André Forget, au fil des années, grandit entouré de cette double culture. Il s’implique dans la vie du camp, tout en apprenant à naviguer entre deux mondes : celui de ses racines vietnamiennes et celui de la France qui l’accepte. Sa vision de la vie se construit dans la douleur de l’exil, mais aussi dans l’espoir d’un futur prometteur. Aujourd’hui maire, cette identité lui sert de boussole pour diriger et rassembler une communauté qui lui est chère.

Vingt-trois ans d’engagement dans la communauté

Après vingt-trois ans passés au CAFI, André Forget ne quitte jamais Sainte-Livrade. Ce choix, loin d’être un manque d’ambition, incarnait une volonté de rester connecté à ses racines. Le village devient son univers, chaque coin de rue lui rappelle un souvenir, un visage, une histoire. « C’est mes racines. On a été déracinés et on s’est réimplantés », confie-t-il, enracinant cette volonté d’implication dans son parcours politique.

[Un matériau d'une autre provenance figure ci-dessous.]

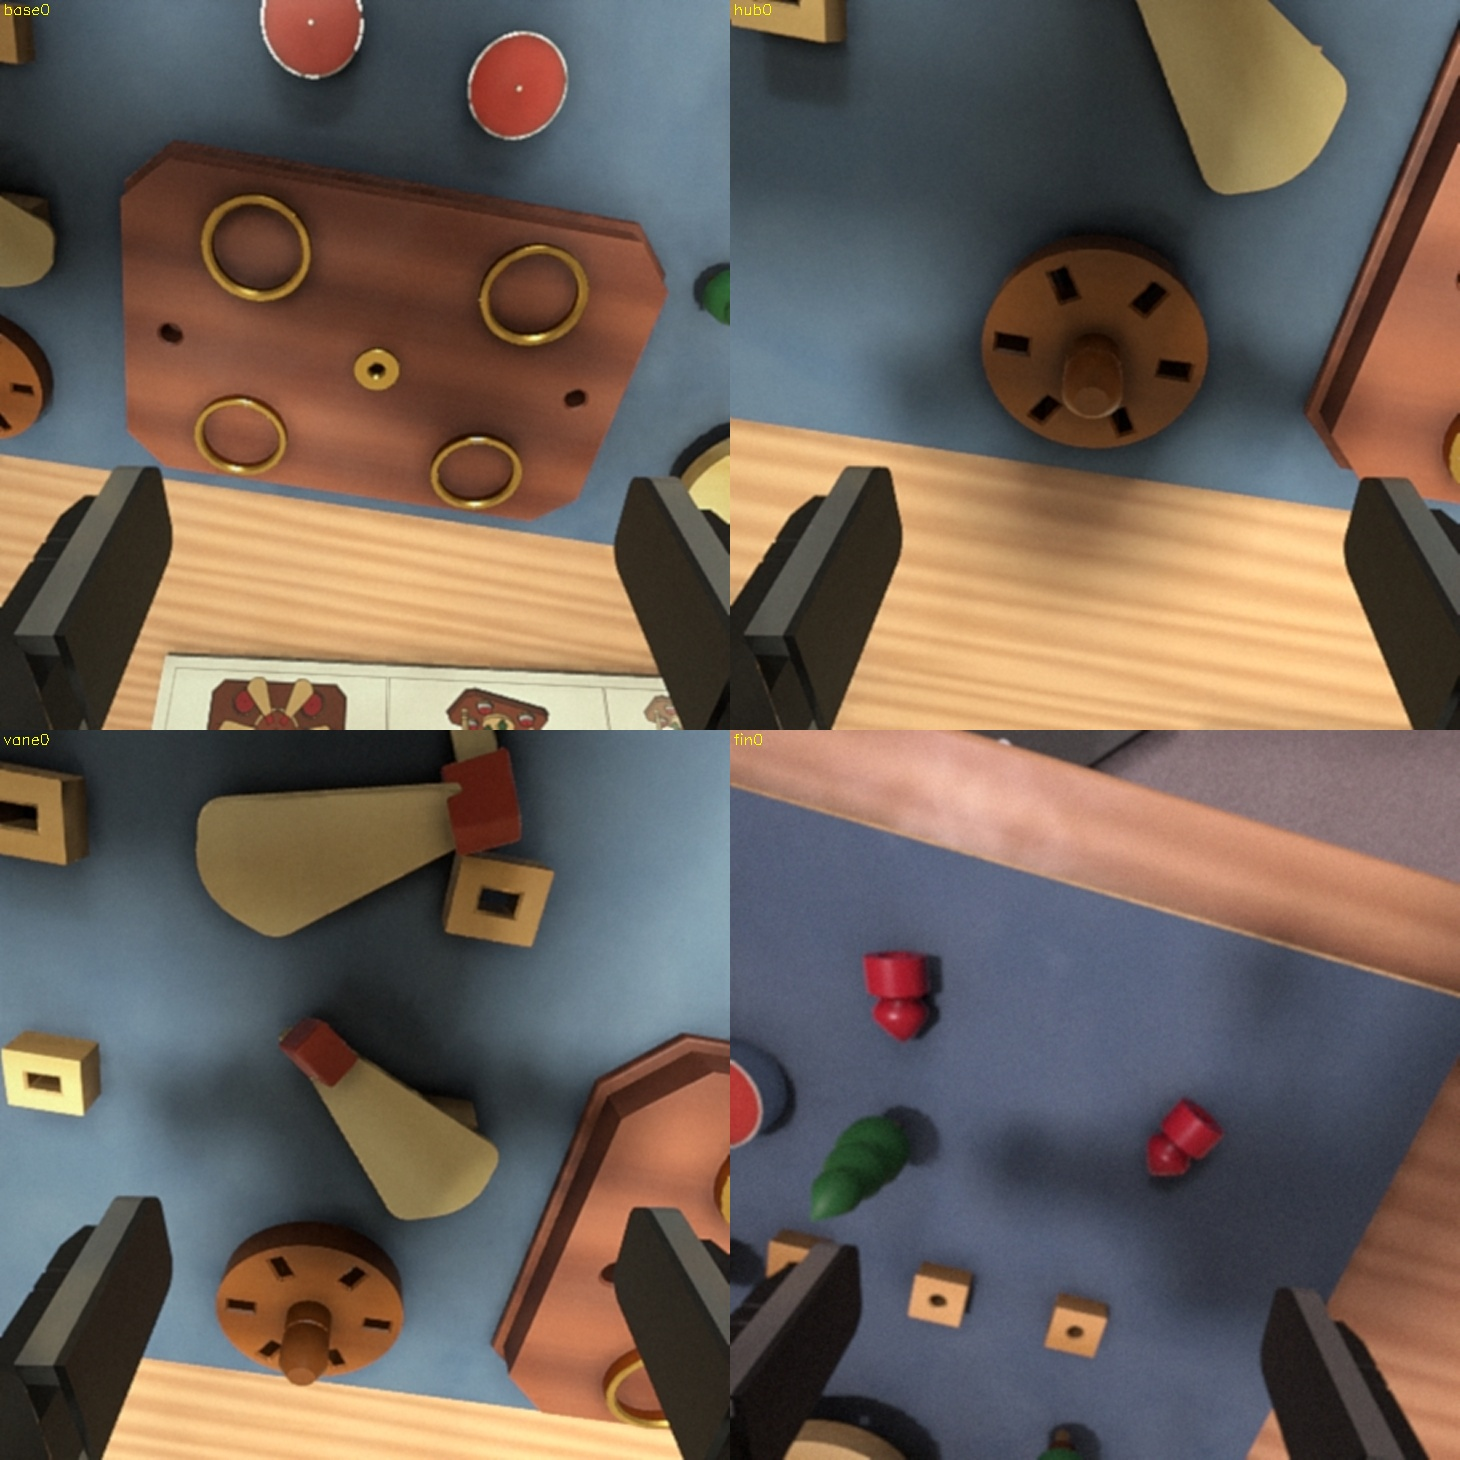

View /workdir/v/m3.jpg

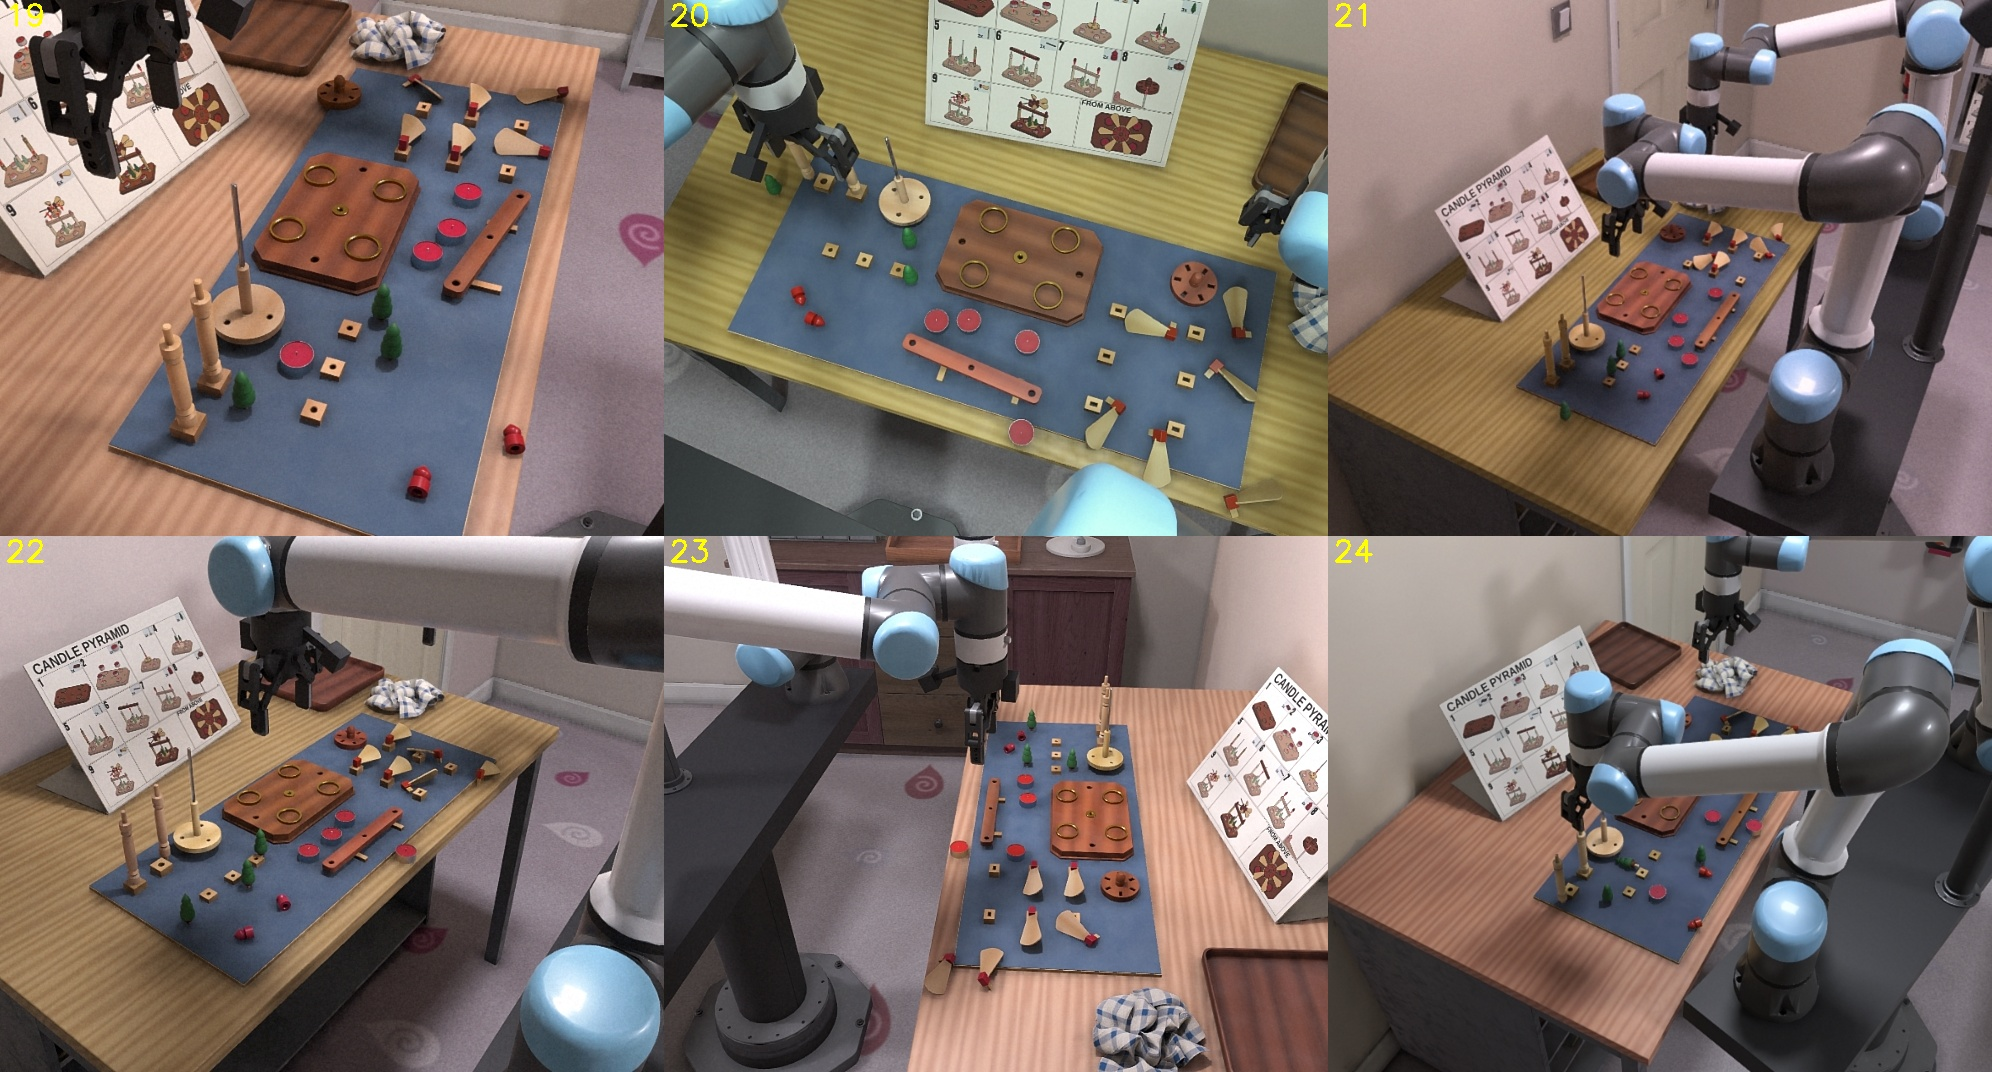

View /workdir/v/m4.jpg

Au fil des décennies, sa passion pour le service public se développe. Il décide de chanter les louanges des récits d’immigrants, de valoriser la mémoire collective. Ce désir de partage et de transmission devient essentiel dans sa vision politique. Sa connaissance fine des défis rencontrés par les familles issues de l’immigration lui donne une légitimité inégalée. Il devient une voix, non seulement pour les Vietnamiens, mais pour tous ceux qui se battent pour leur place dans la société.

Son engagement se traduit par des actions concrètes. En tant qu’élu, il promeut la construction d’un musée dédié à la mémoire indochinoise, un projet essentiel pour préserver l’héritage de cette communauté. Ce musée, dont l’ouverture est envisagée pour 2030, est plus qu’un espace d’exposition; c’est un lieu de rencontre pour favoriser le dialogue entre les cultures. André comprend que la mémoire est vivante, et qu’elle doit être racontée pour ne jamais être oubliée.

Les initiatives d’André Forget seront un puissant symbole de la résilience des communautés, souvent oubliées, mais qui constituent pourtant le tissu riche et varié de la société française. Son parcours exceptionnel est une illustration de l’engagement citoyen ancré dans l’histoire contemporaine de la France, un parcours construit sur le terreau de l’immigration.

Élections et défis politiques : un nouveau chapitre

En mars 2026, André Forget est élu maire de Sainte-Livrade-sur-Lot avec 49 % des voix. Cet événement marque une étape charnière dans son parcours, symbolisant la reconnaissance de ses efforts, de son engagement et de la confiance que lui accorde la population. Sa victoire aux élections n’est pas qu’une simple faveur populaire, mais un écho à sa lutte pour faire entendre la voix des oubliés.

Durant sa campagne, André a mis en avant ses racines, sa connaissance intime de la ville, et surtout son projet de musée. Cet aspect émotionnel a joué un rôle déterminant dans sa victoire, rassemblant les voix autour d’un rêve commun basé sur la mémoire collective. Des récits de vie partagés, des émotions flamboyantes, son parcours personnel devient un symbole de renaissance.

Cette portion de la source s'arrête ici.